El antro era un sótano tan cerrado como el maternal primer aposento de la vida. Las paredes menstruaban perlas rojas y el punzante olor a humo y especias taponaba la nariz. Al fondo erguíase un escenario de madera, no muy grande, sobre el que se hallaban el rapsoda y los músicos. El público se aglomeraba en un miserable reducto: eran sombras indefinidas que balanceaban las cabezas y tocaban con la mano libre -la que no sostenía la máscara- el hombro del compañero. Una escudilla dorada sobre un trípode destacaba en el espacio central. Heracles y Diágoras ocuparon la última fila y aguardaron. El filósofo supuso que los trapos de las antorchas y la ceniza de los pebeteros que colgaban del techo contenían hierbas colorantes, pues producían insólitas lenguas en ardoroso tono rojo rubor.
– ¿Qué es esto? -preguntó-. ¿Otro teatro clandestino?
– No. Son rituales -contestó Heracles a través de la máscara-. Pero no los Sagrados Misterios, sino otros. Atenas está llena de ellos.
[97] Llegó, embozado en otra máscara (esta vez, un rostro de hombre sonriente). Me levanté del escritorio.
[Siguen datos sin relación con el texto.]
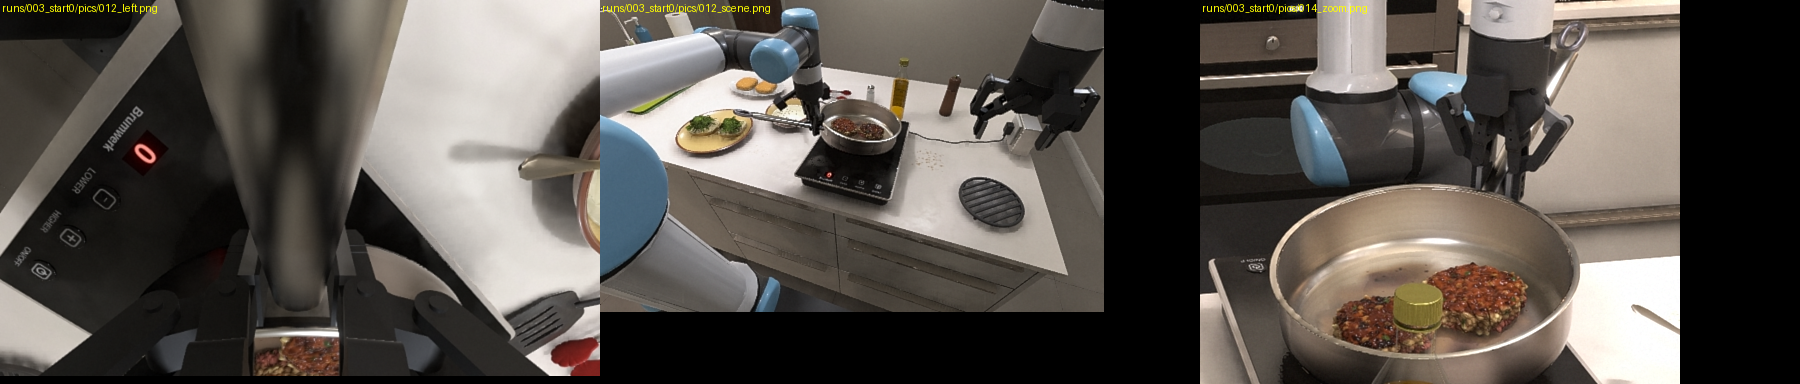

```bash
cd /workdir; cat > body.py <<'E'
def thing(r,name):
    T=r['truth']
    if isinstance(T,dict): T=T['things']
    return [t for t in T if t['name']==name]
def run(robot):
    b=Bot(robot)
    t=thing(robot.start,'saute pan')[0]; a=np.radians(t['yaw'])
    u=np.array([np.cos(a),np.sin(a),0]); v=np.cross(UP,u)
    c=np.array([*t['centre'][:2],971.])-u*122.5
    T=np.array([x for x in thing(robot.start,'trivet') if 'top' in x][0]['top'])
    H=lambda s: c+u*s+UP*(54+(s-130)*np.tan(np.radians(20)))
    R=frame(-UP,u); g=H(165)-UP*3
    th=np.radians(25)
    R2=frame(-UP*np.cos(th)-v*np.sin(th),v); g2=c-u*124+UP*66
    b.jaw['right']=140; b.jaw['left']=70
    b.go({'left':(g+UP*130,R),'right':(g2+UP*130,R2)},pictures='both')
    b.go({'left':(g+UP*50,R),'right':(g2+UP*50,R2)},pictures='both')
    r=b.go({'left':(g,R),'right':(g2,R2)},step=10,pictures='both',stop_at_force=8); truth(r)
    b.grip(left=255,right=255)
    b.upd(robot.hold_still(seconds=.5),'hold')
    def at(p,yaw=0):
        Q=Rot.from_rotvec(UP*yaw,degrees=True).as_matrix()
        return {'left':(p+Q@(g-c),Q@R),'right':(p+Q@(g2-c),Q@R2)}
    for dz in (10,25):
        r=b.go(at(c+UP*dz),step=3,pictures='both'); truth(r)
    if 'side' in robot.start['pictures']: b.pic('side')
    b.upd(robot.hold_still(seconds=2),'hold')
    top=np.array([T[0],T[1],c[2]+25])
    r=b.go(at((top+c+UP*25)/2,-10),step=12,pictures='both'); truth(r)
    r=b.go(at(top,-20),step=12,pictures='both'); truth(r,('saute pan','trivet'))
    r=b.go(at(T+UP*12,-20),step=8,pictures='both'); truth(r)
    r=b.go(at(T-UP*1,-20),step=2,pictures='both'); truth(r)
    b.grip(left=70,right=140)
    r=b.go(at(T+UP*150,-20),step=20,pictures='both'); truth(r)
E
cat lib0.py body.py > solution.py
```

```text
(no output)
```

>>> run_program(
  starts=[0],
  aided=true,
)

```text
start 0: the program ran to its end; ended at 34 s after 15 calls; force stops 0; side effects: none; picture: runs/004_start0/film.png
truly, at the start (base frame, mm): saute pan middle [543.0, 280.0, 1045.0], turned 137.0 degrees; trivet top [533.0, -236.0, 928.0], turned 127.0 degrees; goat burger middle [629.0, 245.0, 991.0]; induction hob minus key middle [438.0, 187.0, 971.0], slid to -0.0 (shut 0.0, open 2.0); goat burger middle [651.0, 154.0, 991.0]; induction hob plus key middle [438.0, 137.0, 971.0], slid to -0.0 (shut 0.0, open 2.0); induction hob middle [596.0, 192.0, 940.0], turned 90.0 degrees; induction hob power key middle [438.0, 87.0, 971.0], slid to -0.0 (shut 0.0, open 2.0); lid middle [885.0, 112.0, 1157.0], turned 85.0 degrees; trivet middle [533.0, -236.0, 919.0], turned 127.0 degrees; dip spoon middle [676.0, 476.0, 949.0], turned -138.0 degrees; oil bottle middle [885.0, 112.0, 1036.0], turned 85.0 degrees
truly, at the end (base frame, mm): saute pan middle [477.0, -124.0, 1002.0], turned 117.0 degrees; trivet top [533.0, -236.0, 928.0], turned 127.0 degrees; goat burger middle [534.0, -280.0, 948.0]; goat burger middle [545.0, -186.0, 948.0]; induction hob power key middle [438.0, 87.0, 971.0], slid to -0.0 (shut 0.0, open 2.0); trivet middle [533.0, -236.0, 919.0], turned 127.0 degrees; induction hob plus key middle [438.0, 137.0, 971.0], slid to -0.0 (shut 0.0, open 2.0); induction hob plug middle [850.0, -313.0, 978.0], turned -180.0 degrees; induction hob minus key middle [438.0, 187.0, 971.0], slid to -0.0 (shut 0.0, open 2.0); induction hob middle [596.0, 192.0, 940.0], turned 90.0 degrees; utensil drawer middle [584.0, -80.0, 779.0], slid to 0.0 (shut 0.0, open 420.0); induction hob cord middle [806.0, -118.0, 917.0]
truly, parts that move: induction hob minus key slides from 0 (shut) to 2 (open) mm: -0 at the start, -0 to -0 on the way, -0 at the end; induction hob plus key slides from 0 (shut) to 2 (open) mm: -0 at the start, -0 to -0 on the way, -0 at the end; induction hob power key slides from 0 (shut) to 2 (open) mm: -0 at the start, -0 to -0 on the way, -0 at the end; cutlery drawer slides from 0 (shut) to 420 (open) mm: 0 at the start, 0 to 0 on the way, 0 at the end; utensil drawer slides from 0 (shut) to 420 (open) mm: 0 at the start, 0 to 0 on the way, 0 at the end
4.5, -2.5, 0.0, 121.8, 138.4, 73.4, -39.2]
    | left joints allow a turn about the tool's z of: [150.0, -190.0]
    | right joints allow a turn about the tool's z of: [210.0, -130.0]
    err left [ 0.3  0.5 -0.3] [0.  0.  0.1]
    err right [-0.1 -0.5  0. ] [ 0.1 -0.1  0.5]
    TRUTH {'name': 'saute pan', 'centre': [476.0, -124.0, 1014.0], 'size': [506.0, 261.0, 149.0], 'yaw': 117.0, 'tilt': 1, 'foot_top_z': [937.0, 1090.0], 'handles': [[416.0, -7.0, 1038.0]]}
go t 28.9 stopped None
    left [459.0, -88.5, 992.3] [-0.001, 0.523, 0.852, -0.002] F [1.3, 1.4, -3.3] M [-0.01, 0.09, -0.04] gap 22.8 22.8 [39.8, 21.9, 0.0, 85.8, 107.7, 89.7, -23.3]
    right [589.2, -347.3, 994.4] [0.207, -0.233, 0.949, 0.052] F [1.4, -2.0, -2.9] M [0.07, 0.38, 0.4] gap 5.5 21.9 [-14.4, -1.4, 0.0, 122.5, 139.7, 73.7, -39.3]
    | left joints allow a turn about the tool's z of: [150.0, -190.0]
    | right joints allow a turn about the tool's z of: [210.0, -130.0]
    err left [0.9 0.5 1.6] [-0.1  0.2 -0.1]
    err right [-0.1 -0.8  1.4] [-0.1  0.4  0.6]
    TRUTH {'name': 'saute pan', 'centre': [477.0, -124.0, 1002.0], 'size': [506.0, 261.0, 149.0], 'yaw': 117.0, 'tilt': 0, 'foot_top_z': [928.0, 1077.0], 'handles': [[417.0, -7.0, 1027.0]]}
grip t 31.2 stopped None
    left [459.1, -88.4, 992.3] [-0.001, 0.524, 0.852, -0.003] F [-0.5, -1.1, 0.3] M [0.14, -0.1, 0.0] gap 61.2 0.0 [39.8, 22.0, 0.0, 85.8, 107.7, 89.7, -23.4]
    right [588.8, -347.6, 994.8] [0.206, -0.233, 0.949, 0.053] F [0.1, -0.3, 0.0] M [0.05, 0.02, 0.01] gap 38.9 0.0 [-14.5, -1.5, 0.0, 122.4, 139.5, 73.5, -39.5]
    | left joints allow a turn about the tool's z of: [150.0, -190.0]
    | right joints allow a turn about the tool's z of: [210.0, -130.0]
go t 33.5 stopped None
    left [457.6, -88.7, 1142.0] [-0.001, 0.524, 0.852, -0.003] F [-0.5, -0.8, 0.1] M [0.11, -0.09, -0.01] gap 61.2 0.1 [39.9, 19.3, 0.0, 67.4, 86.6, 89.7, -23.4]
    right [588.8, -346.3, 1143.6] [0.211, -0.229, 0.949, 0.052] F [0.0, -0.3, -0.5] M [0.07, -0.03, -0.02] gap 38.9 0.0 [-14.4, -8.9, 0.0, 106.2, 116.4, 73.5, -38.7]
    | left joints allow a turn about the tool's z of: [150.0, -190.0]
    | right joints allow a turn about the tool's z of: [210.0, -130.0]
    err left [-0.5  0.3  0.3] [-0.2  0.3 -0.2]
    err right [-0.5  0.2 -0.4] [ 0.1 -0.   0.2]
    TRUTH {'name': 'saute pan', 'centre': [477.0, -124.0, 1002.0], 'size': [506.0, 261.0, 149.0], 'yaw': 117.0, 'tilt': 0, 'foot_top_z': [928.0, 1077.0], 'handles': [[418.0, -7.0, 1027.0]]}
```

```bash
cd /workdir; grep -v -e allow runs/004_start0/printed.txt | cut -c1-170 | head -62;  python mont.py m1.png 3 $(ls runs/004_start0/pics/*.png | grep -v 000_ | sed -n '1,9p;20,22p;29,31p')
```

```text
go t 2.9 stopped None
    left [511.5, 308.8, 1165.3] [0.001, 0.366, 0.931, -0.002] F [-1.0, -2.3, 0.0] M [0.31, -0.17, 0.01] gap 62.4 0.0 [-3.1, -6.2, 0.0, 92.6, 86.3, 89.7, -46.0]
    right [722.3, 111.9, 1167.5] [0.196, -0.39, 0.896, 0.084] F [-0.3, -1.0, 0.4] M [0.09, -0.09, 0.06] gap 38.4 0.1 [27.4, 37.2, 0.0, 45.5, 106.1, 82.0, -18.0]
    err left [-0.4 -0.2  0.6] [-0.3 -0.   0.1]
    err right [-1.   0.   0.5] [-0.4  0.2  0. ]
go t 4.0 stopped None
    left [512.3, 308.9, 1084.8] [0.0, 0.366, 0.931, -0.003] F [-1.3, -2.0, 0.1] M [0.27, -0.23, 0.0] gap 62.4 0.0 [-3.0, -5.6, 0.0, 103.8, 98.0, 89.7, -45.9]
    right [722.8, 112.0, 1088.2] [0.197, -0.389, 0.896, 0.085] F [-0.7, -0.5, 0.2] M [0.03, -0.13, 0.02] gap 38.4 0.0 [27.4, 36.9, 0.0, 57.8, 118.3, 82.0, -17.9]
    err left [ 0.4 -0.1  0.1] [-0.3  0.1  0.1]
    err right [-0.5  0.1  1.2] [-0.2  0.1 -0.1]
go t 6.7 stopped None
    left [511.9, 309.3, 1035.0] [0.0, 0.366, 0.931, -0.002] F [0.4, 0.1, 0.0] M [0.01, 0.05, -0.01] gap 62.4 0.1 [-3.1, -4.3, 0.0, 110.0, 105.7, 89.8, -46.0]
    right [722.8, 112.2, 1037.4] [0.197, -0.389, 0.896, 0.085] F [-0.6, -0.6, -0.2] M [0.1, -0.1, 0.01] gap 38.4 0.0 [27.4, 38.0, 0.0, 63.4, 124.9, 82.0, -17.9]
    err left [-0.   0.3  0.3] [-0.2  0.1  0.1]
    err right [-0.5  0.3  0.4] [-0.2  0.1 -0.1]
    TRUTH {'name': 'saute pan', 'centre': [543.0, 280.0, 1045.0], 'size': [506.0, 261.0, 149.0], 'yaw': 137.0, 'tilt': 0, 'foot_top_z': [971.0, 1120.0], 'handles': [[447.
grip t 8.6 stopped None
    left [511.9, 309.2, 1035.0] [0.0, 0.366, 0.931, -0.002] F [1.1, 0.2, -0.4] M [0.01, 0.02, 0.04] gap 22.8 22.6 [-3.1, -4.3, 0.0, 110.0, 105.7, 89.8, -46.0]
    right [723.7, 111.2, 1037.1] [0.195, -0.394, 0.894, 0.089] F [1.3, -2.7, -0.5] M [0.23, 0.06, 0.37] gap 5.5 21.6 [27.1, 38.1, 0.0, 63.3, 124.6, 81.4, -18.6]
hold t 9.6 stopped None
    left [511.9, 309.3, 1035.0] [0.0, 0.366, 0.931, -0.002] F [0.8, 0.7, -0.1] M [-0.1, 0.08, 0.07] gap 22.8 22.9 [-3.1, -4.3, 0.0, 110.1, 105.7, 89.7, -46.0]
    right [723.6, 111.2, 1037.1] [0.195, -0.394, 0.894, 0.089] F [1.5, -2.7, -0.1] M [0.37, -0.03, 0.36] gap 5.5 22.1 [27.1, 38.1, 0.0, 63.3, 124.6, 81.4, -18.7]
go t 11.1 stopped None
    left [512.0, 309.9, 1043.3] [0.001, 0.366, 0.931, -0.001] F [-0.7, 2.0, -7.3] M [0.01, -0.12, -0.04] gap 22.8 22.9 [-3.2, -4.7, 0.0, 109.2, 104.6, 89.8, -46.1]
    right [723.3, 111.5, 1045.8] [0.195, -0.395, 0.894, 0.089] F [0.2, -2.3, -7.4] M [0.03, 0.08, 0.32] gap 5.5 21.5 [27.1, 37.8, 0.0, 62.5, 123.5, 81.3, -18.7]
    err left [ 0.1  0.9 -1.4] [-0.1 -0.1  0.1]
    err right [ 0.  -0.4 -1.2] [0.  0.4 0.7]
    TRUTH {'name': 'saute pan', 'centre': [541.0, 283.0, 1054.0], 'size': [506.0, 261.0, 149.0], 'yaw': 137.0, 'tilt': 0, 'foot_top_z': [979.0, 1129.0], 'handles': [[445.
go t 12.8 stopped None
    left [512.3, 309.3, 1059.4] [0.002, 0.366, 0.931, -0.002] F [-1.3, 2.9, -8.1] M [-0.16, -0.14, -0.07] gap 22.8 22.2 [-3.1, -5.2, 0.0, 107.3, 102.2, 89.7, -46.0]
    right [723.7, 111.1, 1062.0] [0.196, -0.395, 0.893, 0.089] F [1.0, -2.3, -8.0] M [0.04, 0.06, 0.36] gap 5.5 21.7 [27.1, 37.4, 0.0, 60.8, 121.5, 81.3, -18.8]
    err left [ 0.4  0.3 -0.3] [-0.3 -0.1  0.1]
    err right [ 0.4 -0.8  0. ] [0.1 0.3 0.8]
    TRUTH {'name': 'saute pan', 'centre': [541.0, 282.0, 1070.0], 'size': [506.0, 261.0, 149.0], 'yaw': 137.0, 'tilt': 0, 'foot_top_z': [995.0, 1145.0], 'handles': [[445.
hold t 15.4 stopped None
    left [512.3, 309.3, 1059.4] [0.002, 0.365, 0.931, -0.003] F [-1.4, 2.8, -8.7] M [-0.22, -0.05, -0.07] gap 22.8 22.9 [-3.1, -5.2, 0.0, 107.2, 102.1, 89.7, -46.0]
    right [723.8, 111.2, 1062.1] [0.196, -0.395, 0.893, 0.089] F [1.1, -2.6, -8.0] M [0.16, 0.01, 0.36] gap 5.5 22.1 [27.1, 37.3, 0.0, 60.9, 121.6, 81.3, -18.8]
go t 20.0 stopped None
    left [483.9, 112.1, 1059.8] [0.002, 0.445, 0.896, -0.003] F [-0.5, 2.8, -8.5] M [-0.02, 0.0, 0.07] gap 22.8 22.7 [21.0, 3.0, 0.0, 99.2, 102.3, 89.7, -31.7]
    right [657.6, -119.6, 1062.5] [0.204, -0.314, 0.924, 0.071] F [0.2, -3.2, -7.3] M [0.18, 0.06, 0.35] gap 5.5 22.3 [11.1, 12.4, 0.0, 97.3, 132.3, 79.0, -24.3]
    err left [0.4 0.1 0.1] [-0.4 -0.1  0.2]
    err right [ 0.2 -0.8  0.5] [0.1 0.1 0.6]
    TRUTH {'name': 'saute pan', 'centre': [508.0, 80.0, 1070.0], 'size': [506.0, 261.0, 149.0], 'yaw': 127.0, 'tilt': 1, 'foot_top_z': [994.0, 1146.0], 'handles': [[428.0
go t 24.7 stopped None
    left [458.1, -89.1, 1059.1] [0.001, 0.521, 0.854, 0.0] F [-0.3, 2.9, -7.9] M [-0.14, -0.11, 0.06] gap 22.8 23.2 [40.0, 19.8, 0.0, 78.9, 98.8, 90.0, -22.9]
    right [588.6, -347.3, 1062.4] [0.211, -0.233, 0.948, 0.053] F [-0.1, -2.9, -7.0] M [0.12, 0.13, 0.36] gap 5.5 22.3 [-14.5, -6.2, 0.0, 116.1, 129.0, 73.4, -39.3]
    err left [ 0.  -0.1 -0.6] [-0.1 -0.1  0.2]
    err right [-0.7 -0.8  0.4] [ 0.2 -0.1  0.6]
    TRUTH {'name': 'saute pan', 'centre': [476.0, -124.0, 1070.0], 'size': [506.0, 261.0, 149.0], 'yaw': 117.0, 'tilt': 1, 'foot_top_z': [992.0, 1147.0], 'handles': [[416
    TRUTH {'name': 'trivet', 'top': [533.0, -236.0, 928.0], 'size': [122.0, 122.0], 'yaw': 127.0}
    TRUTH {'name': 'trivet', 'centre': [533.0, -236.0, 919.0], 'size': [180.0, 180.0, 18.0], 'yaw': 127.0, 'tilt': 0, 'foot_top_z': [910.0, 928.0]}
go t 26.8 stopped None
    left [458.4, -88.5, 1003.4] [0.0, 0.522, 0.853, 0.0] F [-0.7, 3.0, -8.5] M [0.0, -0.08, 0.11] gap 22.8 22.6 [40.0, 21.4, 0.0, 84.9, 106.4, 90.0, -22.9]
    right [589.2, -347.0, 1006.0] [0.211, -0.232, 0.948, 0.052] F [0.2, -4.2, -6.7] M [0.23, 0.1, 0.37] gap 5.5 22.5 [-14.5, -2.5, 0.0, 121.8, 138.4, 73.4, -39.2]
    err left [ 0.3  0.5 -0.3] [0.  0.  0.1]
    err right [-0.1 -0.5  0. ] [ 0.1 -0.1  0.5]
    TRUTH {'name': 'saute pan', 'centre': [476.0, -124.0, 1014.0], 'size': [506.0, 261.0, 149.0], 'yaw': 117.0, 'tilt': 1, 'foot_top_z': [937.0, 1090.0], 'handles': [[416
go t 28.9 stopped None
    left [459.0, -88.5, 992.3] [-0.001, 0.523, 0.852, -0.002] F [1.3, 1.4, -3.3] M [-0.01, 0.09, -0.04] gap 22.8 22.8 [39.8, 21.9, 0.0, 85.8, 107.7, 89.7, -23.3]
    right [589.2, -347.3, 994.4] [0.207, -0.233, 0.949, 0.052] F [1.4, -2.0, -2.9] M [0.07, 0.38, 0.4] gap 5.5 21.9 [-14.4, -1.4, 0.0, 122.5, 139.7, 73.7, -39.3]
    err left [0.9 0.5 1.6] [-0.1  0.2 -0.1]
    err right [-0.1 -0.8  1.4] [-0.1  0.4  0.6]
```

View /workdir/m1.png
– ¿Ya has descubierto la clave final? -su voz sonaba amortiguada por la burla de las facciones.
– ¿Quién eres?
– Soy la pregunta -respondió mi carcelero. Y repitió-: ¿Ya has descubierto la clave final?
– Déjame salir de aquí…
– Cuando la descubras. ¿Ya has descubierto la clave final?
– ¡No! -exclamé, perdiendo los estribos, las riendas eidéticas de mi serenidad-. ¡La obra menciona en eidesis los Trabajos de Hércules… y una muchacha con un lirio, y un traductor… pero no sé qué puede significar todo esto! ¡Yo…!
Me interrumpió con burlona seriedad.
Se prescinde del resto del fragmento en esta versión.